I won't get into the gory details of each issue, but I will tease you with this: In #2 Hex slaughters an entire gang of criminal cultists dressed like the klan. Hopefully in the third issue he scalps a dude or shoots a dude in armor with a cannon.

The second issue has a back-up from Jordi Bernet, as well, who is one of the great cartoonists of the past couple of decades. Lately, he's been known best for his work on Jonah Hex (having drawn my favorite Hex story of all time, which I can't seem to find on my shelf and I don't feel like looking for) and is currently working on an arc of American Vampire (see how it all connects?). I can't say that I care for the story he's working on in the back pages of this book, but it's Bernet, how bad could it be?

God's holy trousers this book is fantastic.

***

It's funny. The whole relaunch of the New 52 made it seem like it was trying to head in directions that the comic industry had abandoned a long time ago. While these books do seem to be doing new things and exploring unusual territory of all of the books I bought, when you boil them down are still superhero books (with maybe the exception of All-Star Western, but the fact that it's in Batman's haunts tells me they don't want to put this book flying too far out of orbit). They're cleverly concealed superhero books and they're horror books or science fiction books before that, but they're still about super-powered humans struggling against something else that has way too much power for anyone's good.

I'm contradicting myself here, I know it. All I mean is that these books are both genre books in their own right, but at the same time they aren't completely separated from mainstream superhero books. It's a delicate and strange move that DC has managed to make and it's a good one. At the very least if it means that a superhero doesn't have to wear a mask and/or a cape, that's a good thing.

With that said, this makes me realize that the New 52 has fixes something that to comics that I've been lamenting for years. I saw some potential in Flashpoint, which used pre-existing characters to create something fresh and new that wasn't impinged by flabby continuity and ugly preconceptions and, in some cases, it was very good. The New 52 seems to have done this on a much larger scale. It takes the things you know both well and vaguely, and uses that as a launching point for exciting and new books that you wouldn't have picked up if there wasn't this massive swell behind it.

Basically, what I'm saying is that I'm right and DC's editorial and corporate overlords should have been listening to me years ago.

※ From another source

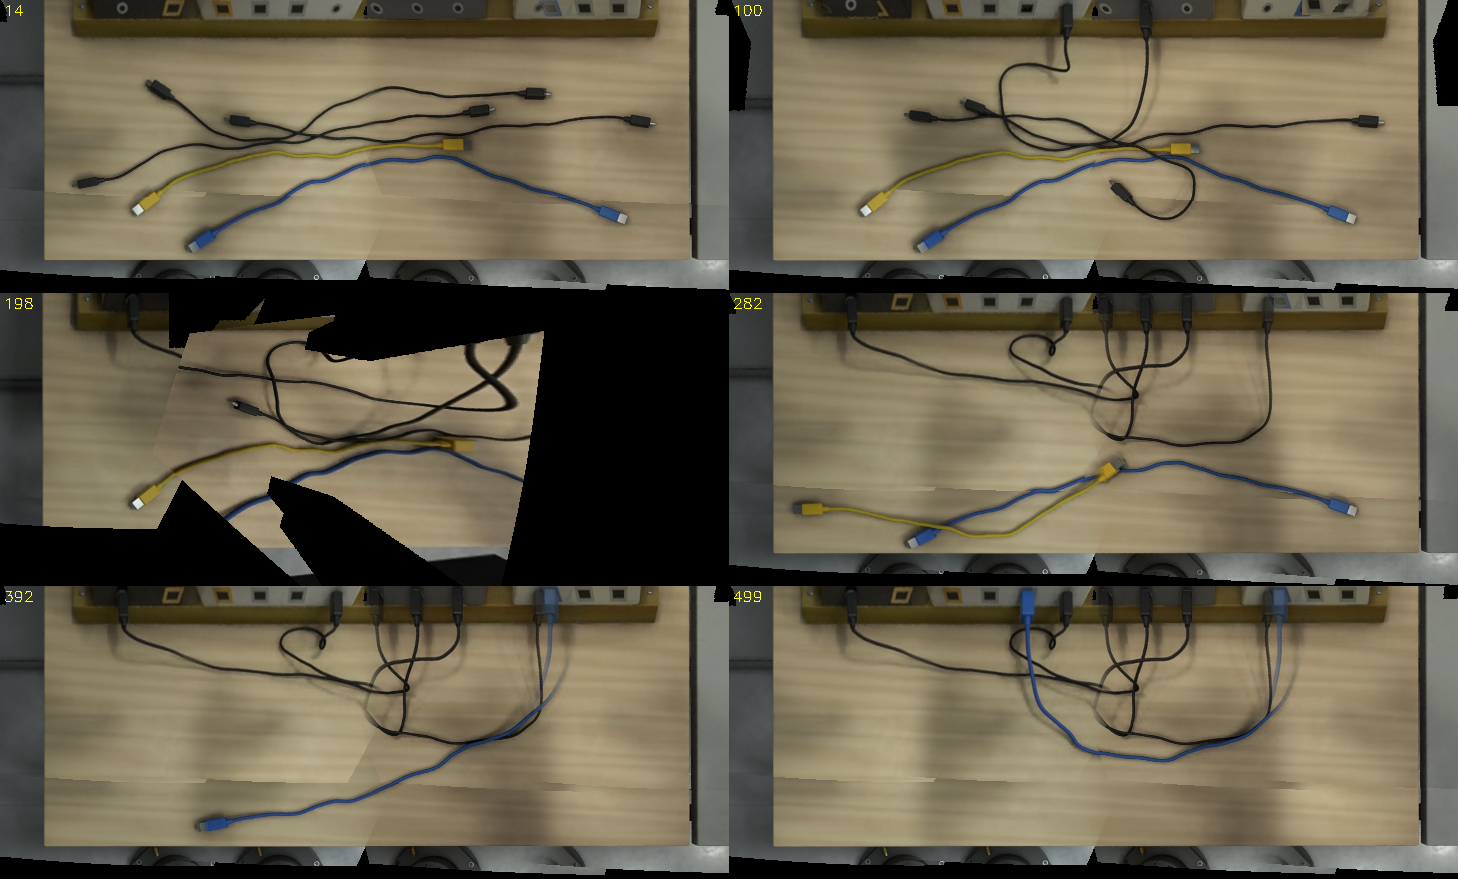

These books are what superhero books should be. They should be more than just men in tights trying to keep people from crashing the moon into China. They can be horror books or inflected with animal rights or environmentalism or David Fincher in sequential panels or Benzedrine-hazed bursts of imagination. They need not be the same old thing over and over again. The market deserves better than that and so do the readers. Hell, even characters I don't like deserve better than being turned into Sisyphus.

I hope that DC can maintain this momentum for at least another year or two. As a comic fans I'm sure Beer, Joe, and myself are aware that sometime soon the reset button on the DCU is going to get hit and we're going to go back to the way things were. Until then I'm just going to enjoy my comics and I'm going to support good comics the only way I know how: By buying them and then complaining about them on the internet.